'Not disagreeing here but my question is why would the drug (well diazepam / nordazepam) dissociate from the receptors and just circulate through the body (and not partially circling back to those receptors?) more than other benzos? Metabolized? Well both diazepam and nordazepam have extremely long half lives?
Are they just relatively lipophilic and just sticking to your fatty tissues like crazy which keeps it from being around the receptors for very long? That would certainly explain the half lives and everything else.
But it would be a sidenote to your explanation as less lipophilic benzos would also dissociate from the receptors (I don't think association and dissociation rates are relatively quick and are not all that relevant compared to absorption and distribution over various tissues over time) and circulating through the body, only it wouldn't get stuck everywhere I guess.
If it gets stuck in fatty tissue I don't understand why the half life wouldn't show it as if it's cleared from the blood though?
Why are there benzos with a longer clinical duration but not longer half life, wouldn't the concentrations be rather low as it is just circulating in the blood? I think clonazepam qualifies... phenazepam also lasts very very long in my experience. Do they somehow require lower concentrations to still have a pronounced effect while diazepam cannot?'
Because it is so lipophilic and is absorbed quickly and binds tightly to plasma proteins, diazepam will quickly redistribute to fatty tissues after the 'duration of action'. From a practical point of view, we'll consider the 'duration of action' here as the 'duration of action of a single dose'.
So it will do nothing to very little the next day, unless you take a large dose or happen to have zero tolerance.
Once the diazepam has accumulated, the diazepam will gradually be released fromt he (fat) cells into the bloodstream, and that will do *something*. Also, the only really active metabolite desmethyldiazepam will start to build up and exert an effect. It's a complicated drug.
Re: Ashton and her statement that diazepam is 'long acting', her talk about half lives and her complete dismissal of the concept 'duration of action' is something that annoys me. It may work for some drugs , individuals and mild dependencies.
Her statement that blood levels are in equilibrium with with tissue is too simple. If you take a dose of diazepam it will peak in the brain and do a lot more than just maintain an 'equilibrium'. Also, that a drug is present in the blood does not necessarily mean it will rapidly cross the blood brain barrier. That's complicated, I don't know much about it.

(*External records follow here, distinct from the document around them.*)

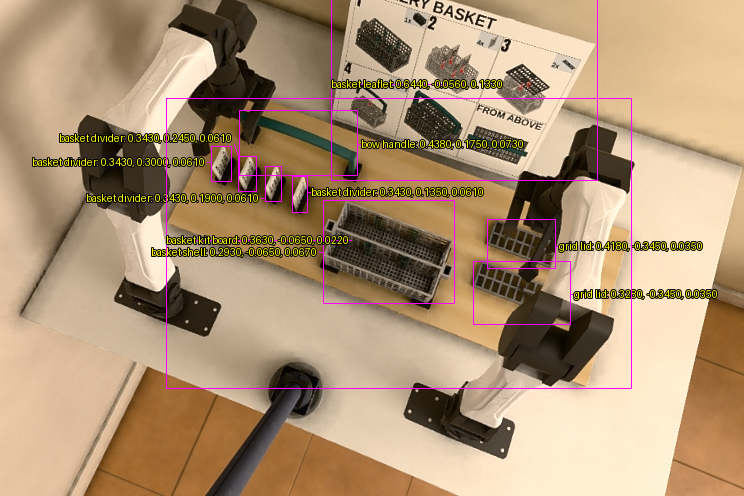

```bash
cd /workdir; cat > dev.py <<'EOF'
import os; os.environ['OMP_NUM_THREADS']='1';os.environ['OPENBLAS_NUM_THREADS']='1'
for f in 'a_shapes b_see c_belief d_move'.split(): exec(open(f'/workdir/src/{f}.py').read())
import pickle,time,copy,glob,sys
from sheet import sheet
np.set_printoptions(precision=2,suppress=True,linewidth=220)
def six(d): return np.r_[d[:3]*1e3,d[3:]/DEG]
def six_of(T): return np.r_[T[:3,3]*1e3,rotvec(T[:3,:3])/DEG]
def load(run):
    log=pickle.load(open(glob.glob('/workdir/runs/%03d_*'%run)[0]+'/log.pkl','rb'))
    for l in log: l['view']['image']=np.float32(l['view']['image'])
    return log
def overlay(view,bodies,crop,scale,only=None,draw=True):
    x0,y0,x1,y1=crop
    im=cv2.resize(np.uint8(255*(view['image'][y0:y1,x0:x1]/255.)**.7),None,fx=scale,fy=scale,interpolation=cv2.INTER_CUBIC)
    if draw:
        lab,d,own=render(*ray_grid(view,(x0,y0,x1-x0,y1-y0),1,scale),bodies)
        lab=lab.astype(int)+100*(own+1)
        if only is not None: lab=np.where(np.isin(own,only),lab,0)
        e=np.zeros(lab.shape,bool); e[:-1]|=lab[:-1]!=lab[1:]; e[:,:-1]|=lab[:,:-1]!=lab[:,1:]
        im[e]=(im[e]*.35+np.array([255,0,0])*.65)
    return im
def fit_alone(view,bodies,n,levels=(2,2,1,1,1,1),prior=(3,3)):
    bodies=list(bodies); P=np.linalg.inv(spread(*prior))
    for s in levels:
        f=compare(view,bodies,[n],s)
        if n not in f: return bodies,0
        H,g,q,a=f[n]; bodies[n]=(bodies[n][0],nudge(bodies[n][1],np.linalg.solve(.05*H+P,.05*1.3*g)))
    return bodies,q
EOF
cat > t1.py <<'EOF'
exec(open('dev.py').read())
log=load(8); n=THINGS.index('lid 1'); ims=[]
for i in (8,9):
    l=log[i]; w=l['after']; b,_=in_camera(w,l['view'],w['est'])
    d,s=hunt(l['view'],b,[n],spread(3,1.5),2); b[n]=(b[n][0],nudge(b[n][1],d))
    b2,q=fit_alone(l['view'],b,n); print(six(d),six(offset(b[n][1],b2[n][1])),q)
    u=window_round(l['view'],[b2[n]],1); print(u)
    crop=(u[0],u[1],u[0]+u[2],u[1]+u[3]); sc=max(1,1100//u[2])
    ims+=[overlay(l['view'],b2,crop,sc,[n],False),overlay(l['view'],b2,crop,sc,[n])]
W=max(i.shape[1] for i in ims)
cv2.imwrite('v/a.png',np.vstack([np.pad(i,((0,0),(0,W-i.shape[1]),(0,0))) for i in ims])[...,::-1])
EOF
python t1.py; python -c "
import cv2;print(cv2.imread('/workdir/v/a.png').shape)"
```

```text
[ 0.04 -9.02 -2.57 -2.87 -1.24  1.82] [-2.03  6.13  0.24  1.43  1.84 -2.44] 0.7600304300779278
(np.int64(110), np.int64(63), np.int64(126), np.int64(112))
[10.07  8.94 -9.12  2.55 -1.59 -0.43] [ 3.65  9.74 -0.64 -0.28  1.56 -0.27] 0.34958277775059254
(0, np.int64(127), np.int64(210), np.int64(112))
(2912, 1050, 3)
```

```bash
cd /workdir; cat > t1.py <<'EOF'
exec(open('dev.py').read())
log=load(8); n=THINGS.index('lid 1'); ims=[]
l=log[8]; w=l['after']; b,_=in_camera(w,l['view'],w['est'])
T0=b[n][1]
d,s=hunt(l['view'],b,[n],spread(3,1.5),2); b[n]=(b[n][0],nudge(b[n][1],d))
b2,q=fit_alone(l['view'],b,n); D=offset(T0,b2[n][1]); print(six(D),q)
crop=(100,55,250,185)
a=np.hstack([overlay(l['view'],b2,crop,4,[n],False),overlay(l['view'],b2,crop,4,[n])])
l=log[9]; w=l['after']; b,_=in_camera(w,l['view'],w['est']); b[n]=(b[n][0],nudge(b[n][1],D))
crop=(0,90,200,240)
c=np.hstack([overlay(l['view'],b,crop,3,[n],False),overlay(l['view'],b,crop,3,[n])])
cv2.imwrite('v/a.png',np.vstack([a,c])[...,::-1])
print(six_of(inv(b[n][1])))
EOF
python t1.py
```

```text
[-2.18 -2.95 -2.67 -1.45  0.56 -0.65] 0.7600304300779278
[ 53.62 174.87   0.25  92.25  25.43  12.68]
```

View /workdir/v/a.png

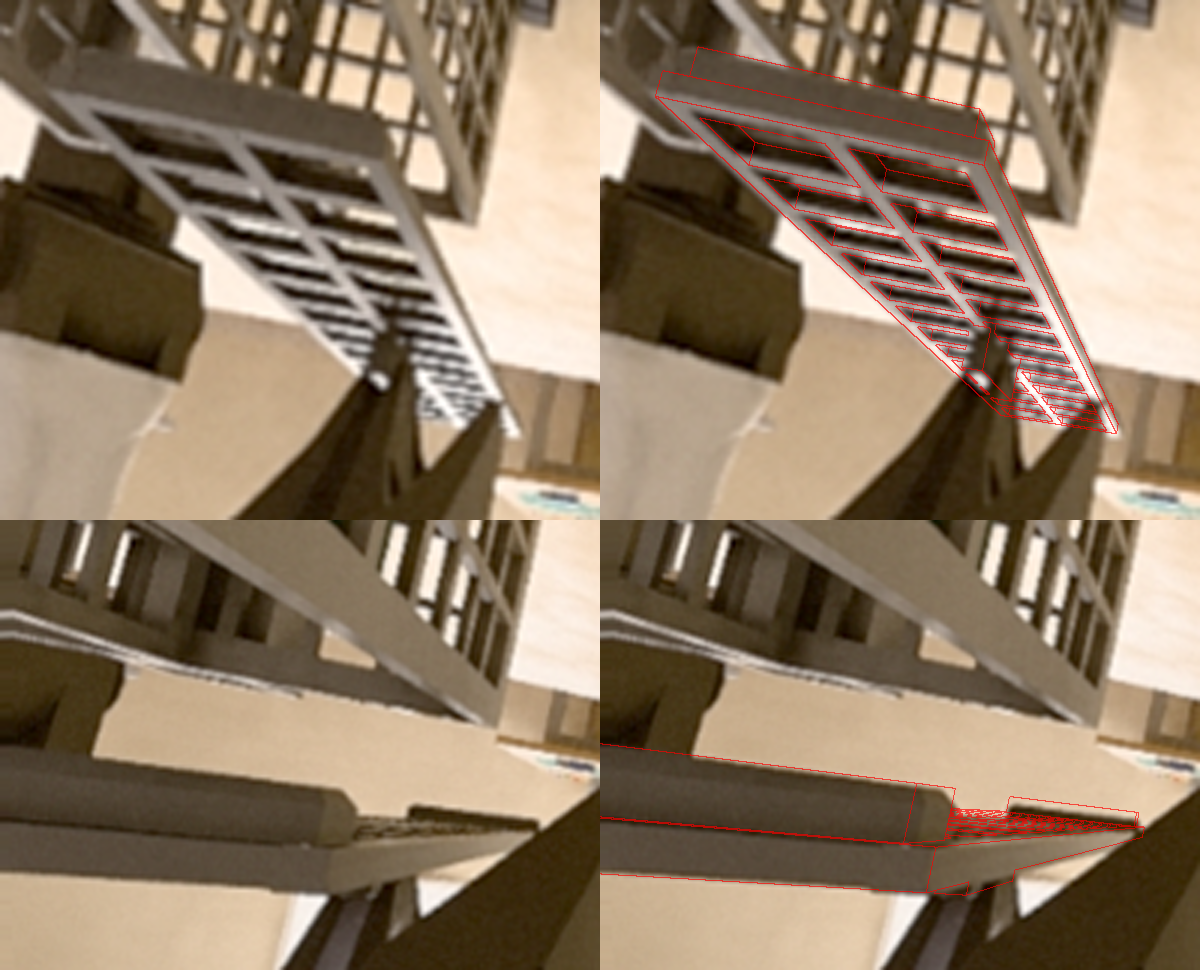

I'm not sure about diazepam's effective 'half life' after accumulation. Isn't the diazepam going to move from cell to cell ... ?
Re: lorazepam: in my experience, it will do *something* after the duration of action, it is just much weaker.
And '
Why are there benzos with a longer clinical duration but not longer half life, wouldn't the concentrations be rather low as it is just circulating in the blood? I think clonazepam qualifies... phenazepam also lasts very very long in my experience. Do they somehow require lower concentrations to still have a pronounced effect while diazepam cannot?''
Clonazepam is possibly the least lipophilic benzo. It enters the brain less rapidly, and the 'duration of action' (12 hours, 15 hours, 24 hours?) is therefore longer. Clonazepam does have a long half life, 1-2 days although this varies.
Especially after long term use, benzodiazepines do a lot more than affect GABA. This source:
https://www.hindawi.com/journals/aps/2012/416864/ is not even complete !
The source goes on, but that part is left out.